Low-Pay Mobility in the Swiss Labour Market
U of London Queen Mary Economics Working Paper No. 447
Palgrave Macmillan, MINIMUM WAGES, LOW PAY AND UNEMPLOYMENT, Part 1, Chapter 2, pp.57-86, Meulders, Plasman and Rycx, eds., 2004
28 Pages Posted: 14 Dec 2001 Last revised: 6 May 2011
Date Written: December 1, 2001
Abstract
This paper uses a panel of 7,617 individuals drawn from the Swiss Labor Force Survey (SLFS) to study i) low-pay incidence, and ii) individual transition probabilities at the lower end of the wage distribution. In a first step, various raw transition probabilities are computed for the period between 1992 and 1998, and some descriptive and comparative statistics on wage mobility are presented.
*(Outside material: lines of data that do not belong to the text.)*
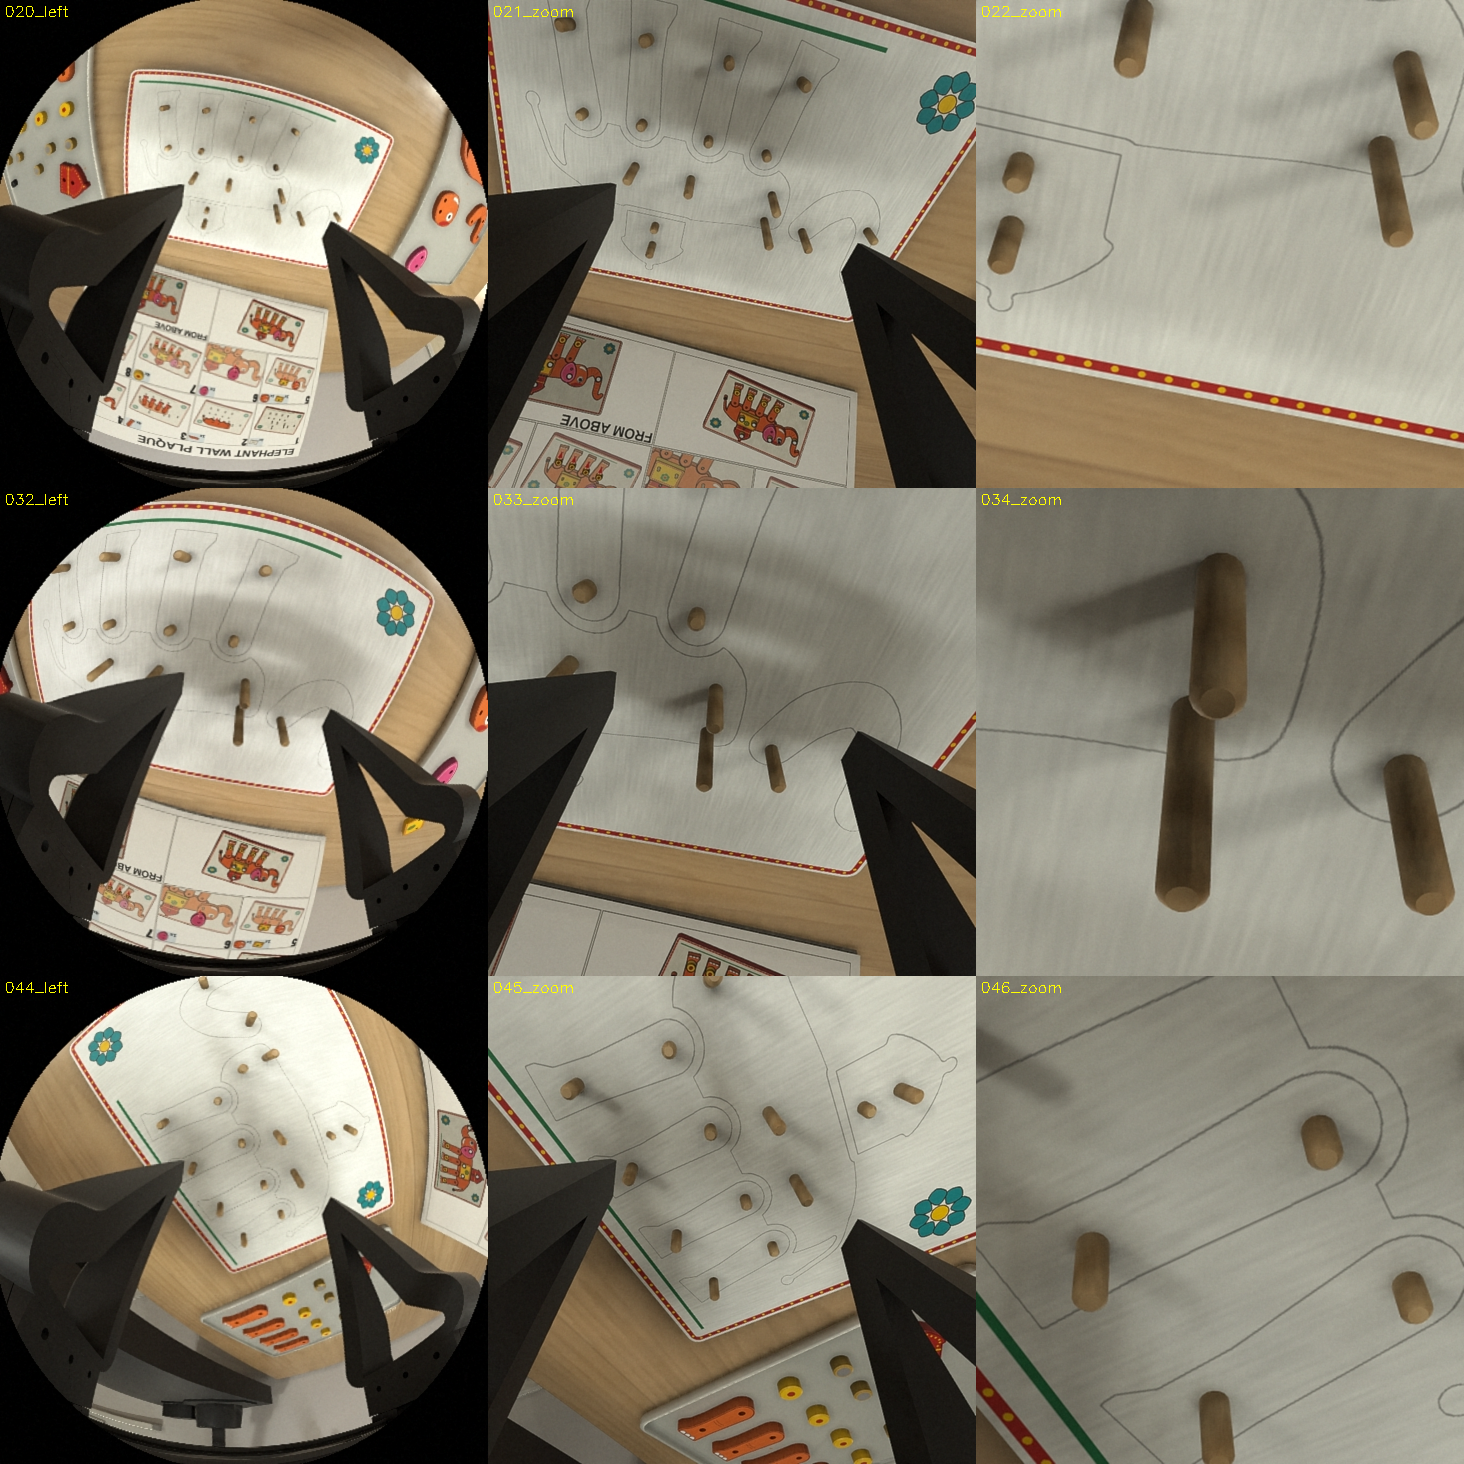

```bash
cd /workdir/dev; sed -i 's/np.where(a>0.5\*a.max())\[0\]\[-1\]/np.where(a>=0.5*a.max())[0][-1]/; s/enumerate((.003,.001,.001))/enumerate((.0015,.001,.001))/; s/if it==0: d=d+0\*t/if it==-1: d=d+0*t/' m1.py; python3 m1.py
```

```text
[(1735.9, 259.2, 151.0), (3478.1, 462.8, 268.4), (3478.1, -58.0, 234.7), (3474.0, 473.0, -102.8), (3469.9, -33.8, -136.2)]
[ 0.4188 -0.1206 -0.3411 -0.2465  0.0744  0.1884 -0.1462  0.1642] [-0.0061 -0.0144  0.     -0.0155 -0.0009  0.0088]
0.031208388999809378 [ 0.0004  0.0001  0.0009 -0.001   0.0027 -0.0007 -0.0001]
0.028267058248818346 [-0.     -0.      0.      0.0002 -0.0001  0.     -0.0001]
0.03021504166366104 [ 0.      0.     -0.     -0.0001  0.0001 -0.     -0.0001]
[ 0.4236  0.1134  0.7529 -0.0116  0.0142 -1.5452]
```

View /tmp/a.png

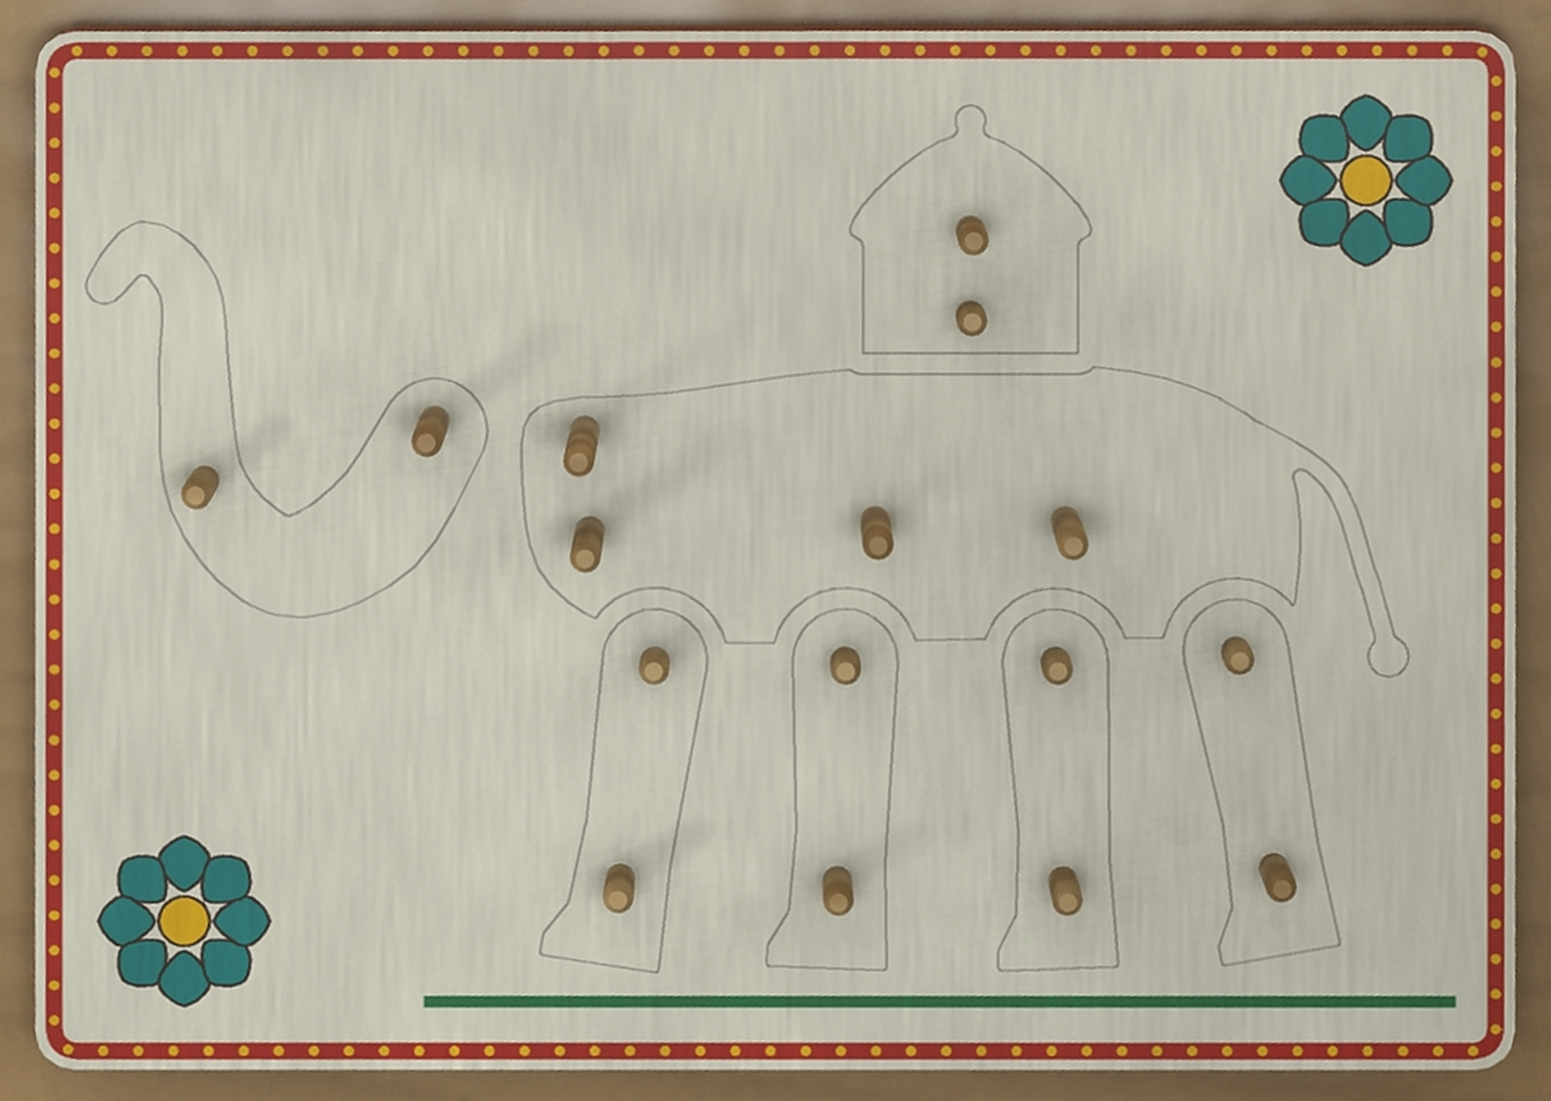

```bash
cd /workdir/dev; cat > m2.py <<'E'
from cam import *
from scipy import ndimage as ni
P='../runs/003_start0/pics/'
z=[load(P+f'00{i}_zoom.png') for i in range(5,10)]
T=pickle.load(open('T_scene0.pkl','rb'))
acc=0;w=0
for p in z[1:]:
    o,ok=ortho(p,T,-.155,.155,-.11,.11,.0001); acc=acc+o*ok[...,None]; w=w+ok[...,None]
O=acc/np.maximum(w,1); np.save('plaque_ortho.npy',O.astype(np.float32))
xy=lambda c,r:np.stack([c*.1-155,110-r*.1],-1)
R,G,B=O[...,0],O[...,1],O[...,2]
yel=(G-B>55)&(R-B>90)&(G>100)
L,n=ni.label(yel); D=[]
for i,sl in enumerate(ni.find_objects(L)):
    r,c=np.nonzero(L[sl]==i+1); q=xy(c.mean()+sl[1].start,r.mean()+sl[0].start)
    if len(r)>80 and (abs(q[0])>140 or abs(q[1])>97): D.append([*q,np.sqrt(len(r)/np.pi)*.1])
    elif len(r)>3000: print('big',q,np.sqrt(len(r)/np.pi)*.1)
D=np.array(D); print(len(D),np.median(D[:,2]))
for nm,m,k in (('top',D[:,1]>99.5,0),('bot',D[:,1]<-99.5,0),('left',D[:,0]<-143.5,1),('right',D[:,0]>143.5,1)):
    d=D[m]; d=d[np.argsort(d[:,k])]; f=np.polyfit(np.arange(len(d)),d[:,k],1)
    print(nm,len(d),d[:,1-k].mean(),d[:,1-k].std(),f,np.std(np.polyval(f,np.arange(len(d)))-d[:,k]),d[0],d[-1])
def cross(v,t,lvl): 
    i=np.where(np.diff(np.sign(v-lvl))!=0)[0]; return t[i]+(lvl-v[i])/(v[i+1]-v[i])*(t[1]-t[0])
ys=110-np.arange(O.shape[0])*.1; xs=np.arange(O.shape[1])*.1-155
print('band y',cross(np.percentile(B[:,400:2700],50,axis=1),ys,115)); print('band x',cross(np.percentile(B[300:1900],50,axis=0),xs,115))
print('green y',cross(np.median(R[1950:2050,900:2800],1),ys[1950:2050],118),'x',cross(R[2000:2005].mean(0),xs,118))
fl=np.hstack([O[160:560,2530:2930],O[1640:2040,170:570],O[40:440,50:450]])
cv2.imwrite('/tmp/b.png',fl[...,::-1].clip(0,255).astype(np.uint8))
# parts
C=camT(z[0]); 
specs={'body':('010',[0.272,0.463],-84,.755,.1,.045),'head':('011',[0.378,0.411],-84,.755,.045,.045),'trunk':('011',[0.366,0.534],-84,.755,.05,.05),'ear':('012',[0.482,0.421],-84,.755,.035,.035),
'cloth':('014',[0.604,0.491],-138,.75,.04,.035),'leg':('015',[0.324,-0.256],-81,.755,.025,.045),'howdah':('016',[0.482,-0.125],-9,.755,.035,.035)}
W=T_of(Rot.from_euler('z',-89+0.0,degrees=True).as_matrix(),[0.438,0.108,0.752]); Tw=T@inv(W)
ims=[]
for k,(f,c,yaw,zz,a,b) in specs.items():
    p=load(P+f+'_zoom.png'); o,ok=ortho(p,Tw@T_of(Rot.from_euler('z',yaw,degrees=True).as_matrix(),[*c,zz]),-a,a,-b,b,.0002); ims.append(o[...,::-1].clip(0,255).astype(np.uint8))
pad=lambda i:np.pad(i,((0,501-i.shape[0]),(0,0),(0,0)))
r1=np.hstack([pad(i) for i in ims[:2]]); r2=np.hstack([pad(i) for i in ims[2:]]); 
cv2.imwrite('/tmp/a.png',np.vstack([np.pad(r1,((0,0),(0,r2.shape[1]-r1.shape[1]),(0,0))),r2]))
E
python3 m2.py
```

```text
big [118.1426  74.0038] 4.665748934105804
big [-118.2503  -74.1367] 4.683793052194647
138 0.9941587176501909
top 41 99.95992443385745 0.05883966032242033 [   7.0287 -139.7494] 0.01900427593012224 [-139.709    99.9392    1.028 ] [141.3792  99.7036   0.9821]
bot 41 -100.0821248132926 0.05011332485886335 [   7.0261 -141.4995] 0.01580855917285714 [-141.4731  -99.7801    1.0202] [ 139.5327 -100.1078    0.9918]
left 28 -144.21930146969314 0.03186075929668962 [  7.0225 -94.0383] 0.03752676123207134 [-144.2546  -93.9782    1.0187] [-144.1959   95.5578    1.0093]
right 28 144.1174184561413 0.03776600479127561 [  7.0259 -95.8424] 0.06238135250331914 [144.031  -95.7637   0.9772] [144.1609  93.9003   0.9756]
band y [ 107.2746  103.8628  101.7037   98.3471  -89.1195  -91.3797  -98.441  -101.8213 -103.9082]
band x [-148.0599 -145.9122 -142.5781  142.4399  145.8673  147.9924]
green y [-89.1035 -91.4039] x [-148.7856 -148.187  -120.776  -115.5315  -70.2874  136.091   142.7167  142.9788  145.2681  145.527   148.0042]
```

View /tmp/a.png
In the second step, the determinants of low-pay incidence are estimated, and in a third step, the determinants of transitions into and out of the low-pay segment are analyzed. This analysis is based on a bivariate probit model which takes into account the potential endogeneity of the initial state. With regard to low-pay incidence the results to a large extent confirm previous ones obtained by standard wage equations. Low-pay incidence is influenced by certain personal characteristics, but as well by the affiliation to particular economic sectors. When investigating mobility, it is found that low-pay spells are both transitory and persistent events. On the one hand, many workers low-paid at some point in time succeed to escape the low-pay segment within a two-year period. For those remaining low-paid, on the other hand, our results suggest that state dependence rather than heterogeneity seems to affect more the persistence in low-pay status.